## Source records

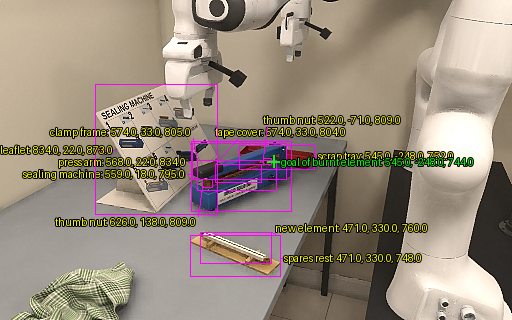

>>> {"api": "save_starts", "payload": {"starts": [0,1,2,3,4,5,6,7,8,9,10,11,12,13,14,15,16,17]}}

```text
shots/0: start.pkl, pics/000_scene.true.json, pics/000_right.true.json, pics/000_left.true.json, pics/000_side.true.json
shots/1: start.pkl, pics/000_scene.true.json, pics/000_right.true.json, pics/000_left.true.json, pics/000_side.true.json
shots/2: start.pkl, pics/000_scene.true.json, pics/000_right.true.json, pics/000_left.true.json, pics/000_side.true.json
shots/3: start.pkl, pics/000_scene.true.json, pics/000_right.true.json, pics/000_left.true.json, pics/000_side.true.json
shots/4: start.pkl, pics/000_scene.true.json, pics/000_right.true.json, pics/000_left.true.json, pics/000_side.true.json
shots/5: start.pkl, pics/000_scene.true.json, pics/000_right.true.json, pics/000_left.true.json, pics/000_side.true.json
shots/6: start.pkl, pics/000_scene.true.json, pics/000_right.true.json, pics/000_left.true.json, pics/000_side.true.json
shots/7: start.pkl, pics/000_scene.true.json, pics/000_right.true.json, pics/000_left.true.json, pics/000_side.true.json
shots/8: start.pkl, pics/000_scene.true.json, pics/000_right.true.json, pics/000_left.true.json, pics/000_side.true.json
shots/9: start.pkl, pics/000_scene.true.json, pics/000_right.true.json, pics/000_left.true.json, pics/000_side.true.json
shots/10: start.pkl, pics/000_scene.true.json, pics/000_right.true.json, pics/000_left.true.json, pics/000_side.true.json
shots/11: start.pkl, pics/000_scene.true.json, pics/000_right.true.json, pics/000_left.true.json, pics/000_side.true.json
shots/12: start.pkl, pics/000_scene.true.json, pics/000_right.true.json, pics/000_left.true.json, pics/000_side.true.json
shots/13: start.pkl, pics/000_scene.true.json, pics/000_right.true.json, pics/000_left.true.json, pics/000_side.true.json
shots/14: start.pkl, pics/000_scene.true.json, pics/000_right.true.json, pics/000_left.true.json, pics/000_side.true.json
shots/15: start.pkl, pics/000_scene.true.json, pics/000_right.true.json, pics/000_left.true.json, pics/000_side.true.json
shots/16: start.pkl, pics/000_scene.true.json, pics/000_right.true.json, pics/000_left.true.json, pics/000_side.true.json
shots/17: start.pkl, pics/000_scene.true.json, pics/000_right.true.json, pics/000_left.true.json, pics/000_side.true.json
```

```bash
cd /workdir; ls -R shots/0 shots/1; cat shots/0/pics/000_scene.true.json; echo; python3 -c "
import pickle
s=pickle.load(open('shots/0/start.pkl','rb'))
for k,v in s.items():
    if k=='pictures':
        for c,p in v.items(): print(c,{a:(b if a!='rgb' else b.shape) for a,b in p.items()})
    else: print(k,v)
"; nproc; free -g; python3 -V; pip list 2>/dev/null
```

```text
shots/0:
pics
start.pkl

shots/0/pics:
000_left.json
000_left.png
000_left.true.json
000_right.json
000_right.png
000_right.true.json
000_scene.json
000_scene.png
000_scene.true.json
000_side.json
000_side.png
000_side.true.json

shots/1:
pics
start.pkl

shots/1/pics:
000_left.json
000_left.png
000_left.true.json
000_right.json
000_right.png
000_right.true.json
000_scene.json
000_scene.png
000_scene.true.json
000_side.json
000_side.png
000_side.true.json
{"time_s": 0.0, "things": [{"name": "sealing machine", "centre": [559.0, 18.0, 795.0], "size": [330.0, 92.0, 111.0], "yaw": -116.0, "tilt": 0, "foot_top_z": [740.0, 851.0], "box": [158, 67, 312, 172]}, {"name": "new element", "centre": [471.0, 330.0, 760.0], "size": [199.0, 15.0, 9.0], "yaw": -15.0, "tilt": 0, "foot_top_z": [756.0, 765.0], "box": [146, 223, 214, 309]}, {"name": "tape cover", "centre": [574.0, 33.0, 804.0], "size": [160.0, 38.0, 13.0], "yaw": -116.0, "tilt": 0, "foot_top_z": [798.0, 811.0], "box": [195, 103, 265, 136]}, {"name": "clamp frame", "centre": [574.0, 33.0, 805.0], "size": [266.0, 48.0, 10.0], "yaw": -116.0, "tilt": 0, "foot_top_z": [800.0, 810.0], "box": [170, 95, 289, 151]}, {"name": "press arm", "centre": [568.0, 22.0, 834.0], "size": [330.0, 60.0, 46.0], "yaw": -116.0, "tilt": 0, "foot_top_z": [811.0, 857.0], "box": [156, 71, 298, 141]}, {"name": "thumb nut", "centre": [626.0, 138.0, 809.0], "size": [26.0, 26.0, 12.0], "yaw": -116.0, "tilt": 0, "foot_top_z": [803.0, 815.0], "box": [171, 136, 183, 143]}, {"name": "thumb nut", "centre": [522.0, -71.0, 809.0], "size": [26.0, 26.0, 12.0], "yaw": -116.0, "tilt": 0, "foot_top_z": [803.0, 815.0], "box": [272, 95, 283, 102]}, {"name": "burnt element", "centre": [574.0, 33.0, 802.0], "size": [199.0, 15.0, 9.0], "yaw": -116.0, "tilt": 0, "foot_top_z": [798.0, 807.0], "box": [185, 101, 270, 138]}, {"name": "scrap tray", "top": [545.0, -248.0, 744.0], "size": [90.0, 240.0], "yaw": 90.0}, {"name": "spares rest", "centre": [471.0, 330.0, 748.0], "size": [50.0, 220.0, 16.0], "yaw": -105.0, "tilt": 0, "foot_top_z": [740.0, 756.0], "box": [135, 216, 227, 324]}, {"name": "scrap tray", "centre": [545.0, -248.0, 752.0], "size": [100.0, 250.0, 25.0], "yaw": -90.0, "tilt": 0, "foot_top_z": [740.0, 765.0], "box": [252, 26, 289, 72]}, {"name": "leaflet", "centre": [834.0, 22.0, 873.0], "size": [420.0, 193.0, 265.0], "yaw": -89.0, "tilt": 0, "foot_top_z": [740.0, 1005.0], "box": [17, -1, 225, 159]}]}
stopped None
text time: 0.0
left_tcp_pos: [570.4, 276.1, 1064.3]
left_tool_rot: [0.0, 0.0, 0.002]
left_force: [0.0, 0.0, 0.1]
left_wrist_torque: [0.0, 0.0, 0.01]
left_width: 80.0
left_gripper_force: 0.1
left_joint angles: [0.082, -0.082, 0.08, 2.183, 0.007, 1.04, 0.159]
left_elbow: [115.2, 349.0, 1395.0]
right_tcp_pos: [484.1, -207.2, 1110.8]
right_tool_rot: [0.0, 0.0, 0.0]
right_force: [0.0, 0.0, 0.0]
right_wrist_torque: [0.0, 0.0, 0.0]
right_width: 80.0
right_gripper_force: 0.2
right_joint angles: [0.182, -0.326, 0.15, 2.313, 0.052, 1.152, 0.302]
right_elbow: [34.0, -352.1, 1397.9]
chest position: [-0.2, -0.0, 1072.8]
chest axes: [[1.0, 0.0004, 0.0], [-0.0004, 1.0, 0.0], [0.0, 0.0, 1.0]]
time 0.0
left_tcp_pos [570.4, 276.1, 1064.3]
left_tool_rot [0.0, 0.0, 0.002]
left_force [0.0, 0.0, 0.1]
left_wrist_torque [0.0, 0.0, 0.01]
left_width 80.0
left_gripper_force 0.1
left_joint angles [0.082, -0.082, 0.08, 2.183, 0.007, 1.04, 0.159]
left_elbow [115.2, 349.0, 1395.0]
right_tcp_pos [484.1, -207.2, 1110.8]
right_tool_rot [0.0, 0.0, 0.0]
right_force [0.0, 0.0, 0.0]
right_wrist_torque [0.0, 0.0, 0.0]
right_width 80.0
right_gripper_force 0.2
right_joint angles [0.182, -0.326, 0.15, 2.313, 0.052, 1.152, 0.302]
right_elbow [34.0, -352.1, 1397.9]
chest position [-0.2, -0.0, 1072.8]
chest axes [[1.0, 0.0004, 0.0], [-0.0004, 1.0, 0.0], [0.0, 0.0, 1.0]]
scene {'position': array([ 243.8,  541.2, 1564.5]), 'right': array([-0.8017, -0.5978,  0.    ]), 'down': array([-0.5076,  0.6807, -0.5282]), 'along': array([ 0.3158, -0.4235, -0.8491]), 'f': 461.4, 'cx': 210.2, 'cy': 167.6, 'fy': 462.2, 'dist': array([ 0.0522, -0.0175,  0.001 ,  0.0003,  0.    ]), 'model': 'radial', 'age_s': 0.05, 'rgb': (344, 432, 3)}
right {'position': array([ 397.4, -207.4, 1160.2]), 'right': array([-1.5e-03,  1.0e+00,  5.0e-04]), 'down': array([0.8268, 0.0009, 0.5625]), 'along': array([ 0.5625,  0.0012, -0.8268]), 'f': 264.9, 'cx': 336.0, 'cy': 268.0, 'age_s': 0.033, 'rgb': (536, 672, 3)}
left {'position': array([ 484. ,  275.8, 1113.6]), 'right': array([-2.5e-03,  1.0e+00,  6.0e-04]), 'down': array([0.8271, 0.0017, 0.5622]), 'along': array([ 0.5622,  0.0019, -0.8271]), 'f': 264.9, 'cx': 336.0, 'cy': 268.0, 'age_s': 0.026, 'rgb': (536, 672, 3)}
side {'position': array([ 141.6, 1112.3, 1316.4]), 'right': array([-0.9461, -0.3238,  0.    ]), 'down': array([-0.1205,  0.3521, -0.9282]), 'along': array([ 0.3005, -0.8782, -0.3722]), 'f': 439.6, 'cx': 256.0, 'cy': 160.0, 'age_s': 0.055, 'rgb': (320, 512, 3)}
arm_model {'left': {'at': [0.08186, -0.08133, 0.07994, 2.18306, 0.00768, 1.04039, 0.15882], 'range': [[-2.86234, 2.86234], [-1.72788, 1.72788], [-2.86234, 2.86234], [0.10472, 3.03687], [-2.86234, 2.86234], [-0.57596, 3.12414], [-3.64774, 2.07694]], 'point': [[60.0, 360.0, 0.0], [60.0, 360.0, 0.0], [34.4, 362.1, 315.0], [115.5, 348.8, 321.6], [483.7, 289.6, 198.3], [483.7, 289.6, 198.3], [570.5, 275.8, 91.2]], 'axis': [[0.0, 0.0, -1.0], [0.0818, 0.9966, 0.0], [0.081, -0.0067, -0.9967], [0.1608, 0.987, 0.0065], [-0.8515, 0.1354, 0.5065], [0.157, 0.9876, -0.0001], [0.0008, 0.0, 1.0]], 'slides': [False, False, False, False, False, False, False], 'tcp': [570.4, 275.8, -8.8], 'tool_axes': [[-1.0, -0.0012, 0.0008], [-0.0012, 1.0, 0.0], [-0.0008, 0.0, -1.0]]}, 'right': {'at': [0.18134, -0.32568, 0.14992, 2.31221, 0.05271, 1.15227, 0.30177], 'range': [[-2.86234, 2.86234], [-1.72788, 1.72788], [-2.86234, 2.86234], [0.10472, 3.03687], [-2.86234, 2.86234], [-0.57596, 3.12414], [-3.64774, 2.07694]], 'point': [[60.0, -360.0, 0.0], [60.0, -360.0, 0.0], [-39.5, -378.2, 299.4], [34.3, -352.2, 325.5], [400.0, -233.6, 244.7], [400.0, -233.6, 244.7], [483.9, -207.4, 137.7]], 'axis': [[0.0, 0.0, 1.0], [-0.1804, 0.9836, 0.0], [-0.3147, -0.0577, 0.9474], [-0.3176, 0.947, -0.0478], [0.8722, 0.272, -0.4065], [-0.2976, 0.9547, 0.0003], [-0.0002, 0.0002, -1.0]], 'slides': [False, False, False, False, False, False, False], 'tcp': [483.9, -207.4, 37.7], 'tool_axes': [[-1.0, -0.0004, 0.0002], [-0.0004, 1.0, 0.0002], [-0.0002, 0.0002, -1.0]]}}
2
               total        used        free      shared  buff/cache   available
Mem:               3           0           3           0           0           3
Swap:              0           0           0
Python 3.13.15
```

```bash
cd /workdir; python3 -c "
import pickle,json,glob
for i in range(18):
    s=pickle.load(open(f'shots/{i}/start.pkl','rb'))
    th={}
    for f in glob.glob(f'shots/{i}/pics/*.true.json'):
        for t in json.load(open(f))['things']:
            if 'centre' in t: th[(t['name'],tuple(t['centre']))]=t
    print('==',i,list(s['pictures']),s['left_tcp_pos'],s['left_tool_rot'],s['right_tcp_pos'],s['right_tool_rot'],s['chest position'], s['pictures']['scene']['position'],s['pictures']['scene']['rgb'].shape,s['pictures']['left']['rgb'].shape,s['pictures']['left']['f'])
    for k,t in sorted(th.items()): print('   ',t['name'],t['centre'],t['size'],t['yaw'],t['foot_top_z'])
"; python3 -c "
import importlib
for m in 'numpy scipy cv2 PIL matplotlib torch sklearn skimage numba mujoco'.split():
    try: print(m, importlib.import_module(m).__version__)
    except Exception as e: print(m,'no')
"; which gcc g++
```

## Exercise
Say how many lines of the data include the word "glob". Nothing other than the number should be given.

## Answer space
2